Самый главный смысл, который родина извлекла, когда уже ушли рижане, эстонцы, грузины, украинцы и даже белорусы, – что ей на самом деле никто не нужен.
Нет, конечно, ничего плохого, если будет возиться посередке, копать свою мелкую смешную грядку какой-нибудь невнятный русский мужик в трениках, но и без него можно обойтись.
В принципе, тут нужен ядерный гриб, – думала родина иногда.
Чтобы никто не грабил меня грабельками, не рыхлил своей маломощной мотыжкой, не растил на мне огурцы и помидоры, не расчесывал газонокосилкой (Stiga Collector 46), не строил концерны, не целовал меня в живот, не грозил мне международными санкциями, не мешал видеть сны.
А сны как раз стали огромными, долгими и длительными, как реки.
Потому что —
…гостиница, каких, должно быть, много,
Я расплатилась, кошелек мой невесом,
Поежишься пред дальнею дорогой,
При выходе разденут – вот и все.
И упадешь ты – легкий, бездыханный —
В своих прабабок и приложишься к цветам,
Тропою темною, знакомою, туманной
Все ближе, ближе – к быстрым голосам…
(Елена Шварц. «Гостиница Мондхэль»)
А если уж пошли такие дела, то смирись: она не делает вид, а на самом деле безразлична к тебе.
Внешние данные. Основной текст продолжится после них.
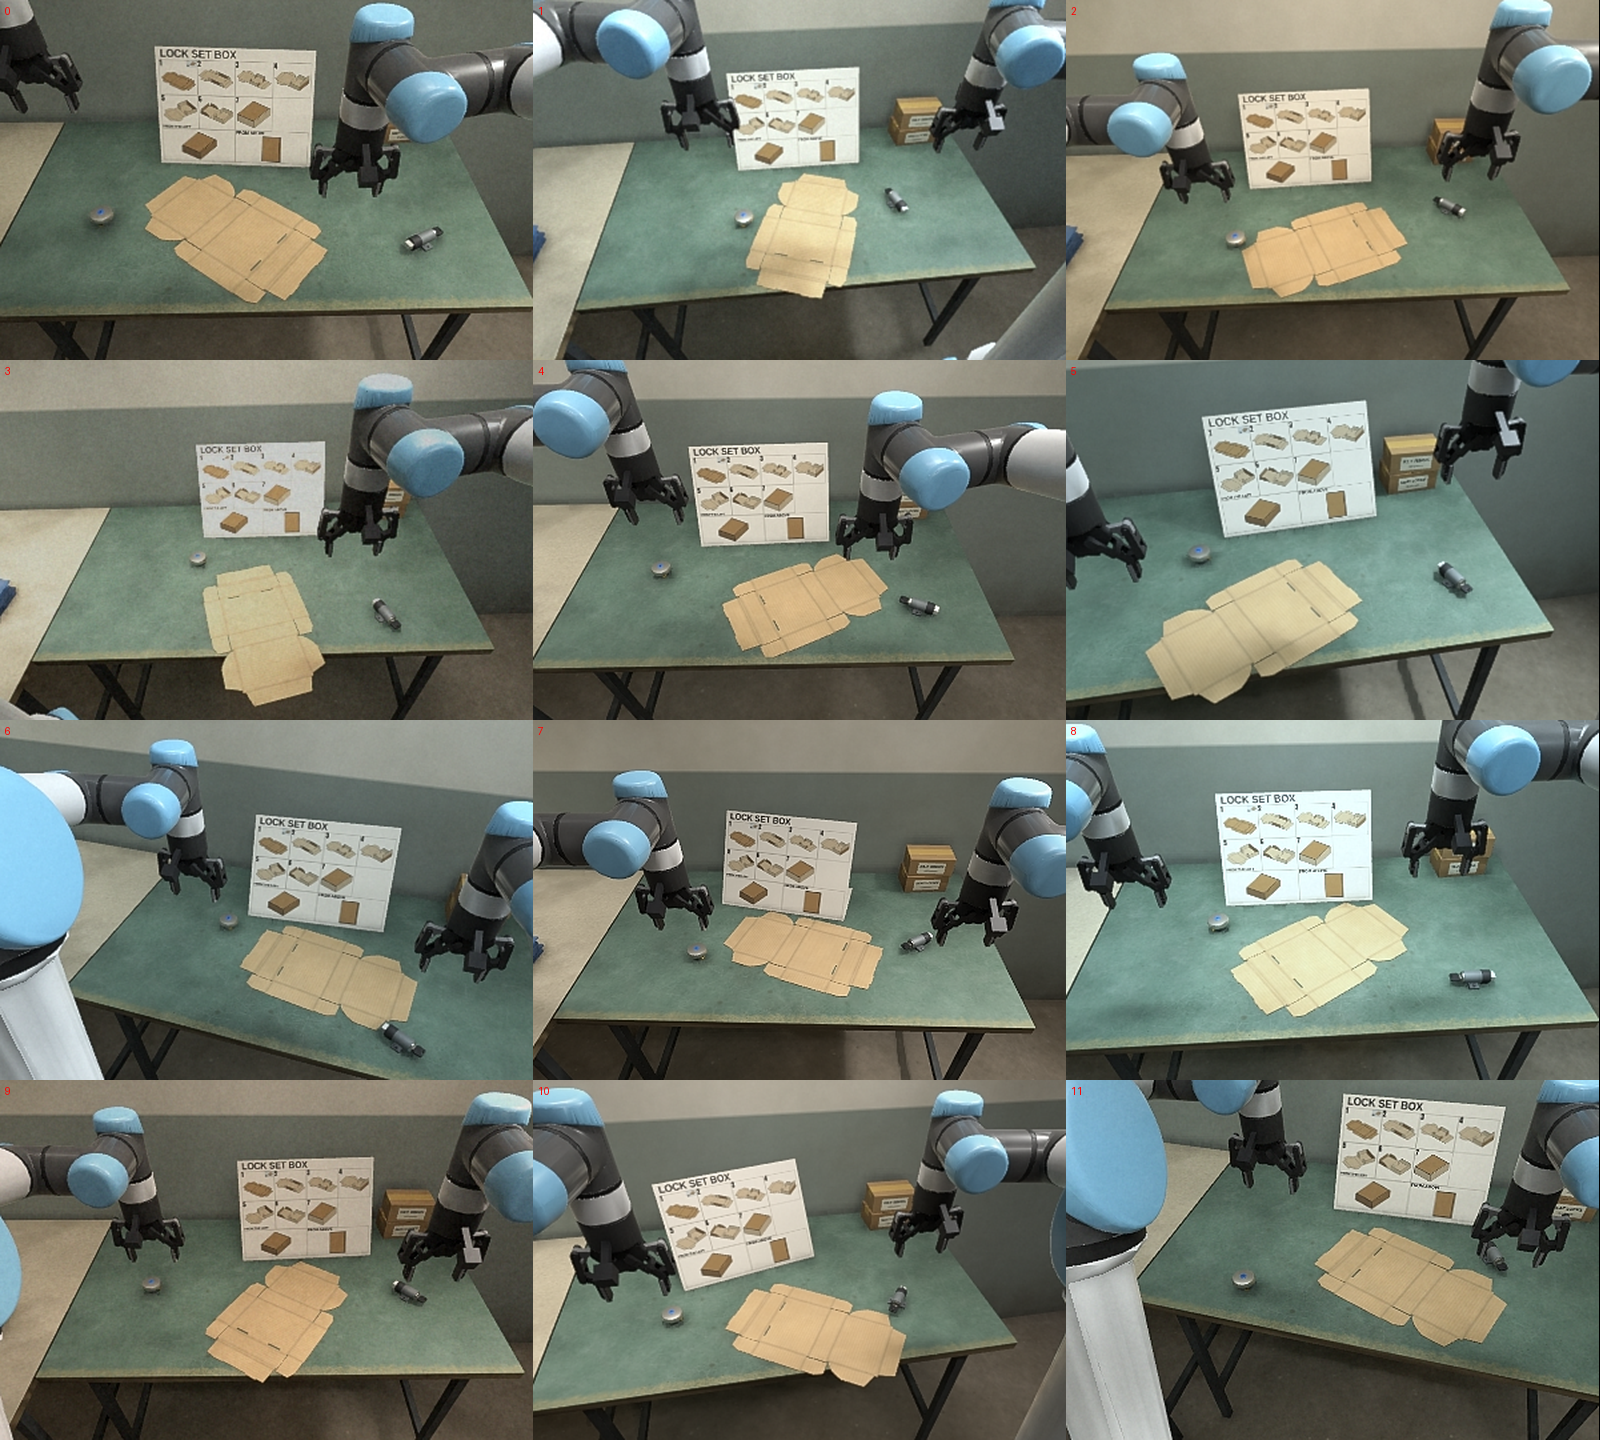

Потому что только равнодушная к тебе Родина обретает смысл. Перецелованная и покоцанная наискосок и вдоль, лишенная всякой тайны, сильно подсохшая или, наоборот, пополневшая, склонная к периодическим истерикам и туманным поступкам, могущая тебе уступить или ударить, она лежит под тобой и мерцает. Переливаясь лицом. И даже не понять, сколько ей: шесть, тридцать девять или она – это просто я.
Это я лежу под тобой, дорогой русский бог.
Кстати, я давно хотел сказать. Все самые стыдные слова, которые про меня и тебя наплели, – чистая правда. Мы отнекиваемся или молчим, но знаем, что все это так: мы это видели во сне, а позорные и сладкие сны врать не умеют.
Значит, говорил, что нет других полей для тебя, кроме моей осенней груди?